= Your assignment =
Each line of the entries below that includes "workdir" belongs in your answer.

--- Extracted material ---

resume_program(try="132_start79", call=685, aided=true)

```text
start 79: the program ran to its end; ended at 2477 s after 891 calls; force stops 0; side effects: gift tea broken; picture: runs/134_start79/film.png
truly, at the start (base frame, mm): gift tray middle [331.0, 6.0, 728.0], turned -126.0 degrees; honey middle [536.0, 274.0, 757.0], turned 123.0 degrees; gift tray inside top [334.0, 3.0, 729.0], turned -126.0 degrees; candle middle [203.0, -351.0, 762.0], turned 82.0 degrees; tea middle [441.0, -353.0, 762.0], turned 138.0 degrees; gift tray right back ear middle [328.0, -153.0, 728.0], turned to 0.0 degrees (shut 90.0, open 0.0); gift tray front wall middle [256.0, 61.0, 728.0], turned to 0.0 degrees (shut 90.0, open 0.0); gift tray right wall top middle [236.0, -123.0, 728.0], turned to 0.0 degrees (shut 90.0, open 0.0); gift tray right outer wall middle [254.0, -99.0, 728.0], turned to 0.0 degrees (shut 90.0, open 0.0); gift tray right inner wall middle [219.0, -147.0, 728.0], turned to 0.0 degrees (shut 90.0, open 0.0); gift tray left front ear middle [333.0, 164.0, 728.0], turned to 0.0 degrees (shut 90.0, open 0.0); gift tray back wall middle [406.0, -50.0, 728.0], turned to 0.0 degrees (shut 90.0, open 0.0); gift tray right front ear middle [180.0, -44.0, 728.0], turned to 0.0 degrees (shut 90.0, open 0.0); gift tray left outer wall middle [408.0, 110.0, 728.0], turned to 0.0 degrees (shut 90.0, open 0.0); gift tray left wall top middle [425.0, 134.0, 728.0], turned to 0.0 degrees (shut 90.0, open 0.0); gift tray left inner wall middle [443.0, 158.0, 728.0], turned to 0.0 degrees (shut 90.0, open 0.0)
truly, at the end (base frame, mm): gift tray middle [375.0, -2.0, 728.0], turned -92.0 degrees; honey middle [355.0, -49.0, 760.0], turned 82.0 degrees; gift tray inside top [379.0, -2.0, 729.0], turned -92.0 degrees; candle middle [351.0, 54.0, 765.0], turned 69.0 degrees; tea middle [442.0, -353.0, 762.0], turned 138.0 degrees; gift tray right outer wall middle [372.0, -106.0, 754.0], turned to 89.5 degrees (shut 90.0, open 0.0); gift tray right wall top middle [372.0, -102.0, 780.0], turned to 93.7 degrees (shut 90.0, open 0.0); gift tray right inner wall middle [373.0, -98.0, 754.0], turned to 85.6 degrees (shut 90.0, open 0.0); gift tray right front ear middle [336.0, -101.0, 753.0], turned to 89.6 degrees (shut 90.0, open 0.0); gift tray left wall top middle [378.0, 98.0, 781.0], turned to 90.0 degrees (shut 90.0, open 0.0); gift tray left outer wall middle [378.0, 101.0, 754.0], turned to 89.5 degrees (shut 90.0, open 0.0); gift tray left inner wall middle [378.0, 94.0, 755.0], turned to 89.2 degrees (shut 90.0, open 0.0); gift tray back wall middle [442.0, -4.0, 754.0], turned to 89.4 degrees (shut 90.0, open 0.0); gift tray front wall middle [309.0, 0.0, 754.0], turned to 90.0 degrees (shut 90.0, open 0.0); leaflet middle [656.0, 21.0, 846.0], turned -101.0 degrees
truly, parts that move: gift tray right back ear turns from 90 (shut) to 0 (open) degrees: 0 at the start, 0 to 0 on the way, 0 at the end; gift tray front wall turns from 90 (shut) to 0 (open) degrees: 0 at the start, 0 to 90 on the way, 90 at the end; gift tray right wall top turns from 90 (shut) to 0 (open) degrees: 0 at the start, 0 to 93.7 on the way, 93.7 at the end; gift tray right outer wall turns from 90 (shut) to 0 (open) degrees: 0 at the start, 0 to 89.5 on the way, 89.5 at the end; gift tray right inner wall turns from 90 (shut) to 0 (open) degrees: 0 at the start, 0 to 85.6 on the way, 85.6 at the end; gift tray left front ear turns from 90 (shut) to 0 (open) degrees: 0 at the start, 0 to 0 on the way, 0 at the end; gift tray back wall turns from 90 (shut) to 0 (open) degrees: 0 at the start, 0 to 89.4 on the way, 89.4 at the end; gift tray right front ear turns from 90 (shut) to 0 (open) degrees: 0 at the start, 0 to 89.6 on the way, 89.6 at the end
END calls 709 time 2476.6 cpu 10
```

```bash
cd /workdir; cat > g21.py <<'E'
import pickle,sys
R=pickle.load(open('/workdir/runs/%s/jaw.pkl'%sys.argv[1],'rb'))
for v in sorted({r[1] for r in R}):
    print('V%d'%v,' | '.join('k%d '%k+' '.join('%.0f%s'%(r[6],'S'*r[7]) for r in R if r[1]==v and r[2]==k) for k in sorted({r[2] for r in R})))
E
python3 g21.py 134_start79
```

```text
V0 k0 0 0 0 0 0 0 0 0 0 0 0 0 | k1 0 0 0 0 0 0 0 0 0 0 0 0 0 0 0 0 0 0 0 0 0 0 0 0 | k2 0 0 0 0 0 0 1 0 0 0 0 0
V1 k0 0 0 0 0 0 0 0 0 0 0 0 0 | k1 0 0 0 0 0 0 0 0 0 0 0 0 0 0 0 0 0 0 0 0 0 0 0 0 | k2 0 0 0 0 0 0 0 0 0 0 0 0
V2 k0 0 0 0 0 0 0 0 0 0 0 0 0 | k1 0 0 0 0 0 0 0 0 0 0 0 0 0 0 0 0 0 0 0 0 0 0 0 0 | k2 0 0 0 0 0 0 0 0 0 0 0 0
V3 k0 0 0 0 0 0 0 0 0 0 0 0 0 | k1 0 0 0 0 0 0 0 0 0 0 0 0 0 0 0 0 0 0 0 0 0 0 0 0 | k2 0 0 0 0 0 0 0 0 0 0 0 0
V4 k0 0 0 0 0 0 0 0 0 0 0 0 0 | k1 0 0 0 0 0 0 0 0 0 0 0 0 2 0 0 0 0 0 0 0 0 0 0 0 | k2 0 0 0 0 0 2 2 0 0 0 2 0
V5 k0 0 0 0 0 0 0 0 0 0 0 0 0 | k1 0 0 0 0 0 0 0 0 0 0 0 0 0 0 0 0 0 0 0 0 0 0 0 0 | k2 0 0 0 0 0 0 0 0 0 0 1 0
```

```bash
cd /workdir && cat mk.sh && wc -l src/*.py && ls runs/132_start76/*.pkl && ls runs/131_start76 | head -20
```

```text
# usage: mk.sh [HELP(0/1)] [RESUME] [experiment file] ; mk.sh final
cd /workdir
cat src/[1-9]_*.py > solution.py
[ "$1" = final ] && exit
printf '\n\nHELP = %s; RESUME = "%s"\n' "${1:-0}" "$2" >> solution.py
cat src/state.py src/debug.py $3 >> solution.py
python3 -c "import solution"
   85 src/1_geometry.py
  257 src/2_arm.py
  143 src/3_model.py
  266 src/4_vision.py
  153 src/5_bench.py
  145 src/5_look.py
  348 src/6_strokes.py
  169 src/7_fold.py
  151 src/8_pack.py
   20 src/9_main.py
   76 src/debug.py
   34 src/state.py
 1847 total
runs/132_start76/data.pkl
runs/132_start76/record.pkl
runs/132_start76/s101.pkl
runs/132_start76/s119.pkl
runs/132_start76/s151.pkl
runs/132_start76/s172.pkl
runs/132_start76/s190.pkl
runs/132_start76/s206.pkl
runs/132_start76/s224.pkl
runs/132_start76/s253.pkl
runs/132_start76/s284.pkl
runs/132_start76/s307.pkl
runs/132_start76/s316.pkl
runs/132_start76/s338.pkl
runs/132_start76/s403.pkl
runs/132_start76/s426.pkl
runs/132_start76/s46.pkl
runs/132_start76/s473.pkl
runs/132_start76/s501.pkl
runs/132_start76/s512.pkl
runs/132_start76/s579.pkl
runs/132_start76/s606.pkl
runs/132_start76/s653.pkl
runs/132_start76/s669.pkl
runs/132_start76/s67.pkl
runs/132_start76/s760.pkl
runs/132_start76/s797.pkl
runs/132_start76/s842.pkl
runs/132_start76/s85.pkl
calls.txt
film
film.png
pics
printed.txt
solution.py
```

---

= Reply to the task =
cd /workdir; cat > g21.py <<'E'
R=pickle.load(open('/workdir/runs/%s/jaw.pkl'%sys.argv[1],'rb'))
cd /workdir && cat mk.sh && wc -l src/*.py && ls runs/132_start76/*.pkl && ls runs/131_start76 | head -20
cd /workdir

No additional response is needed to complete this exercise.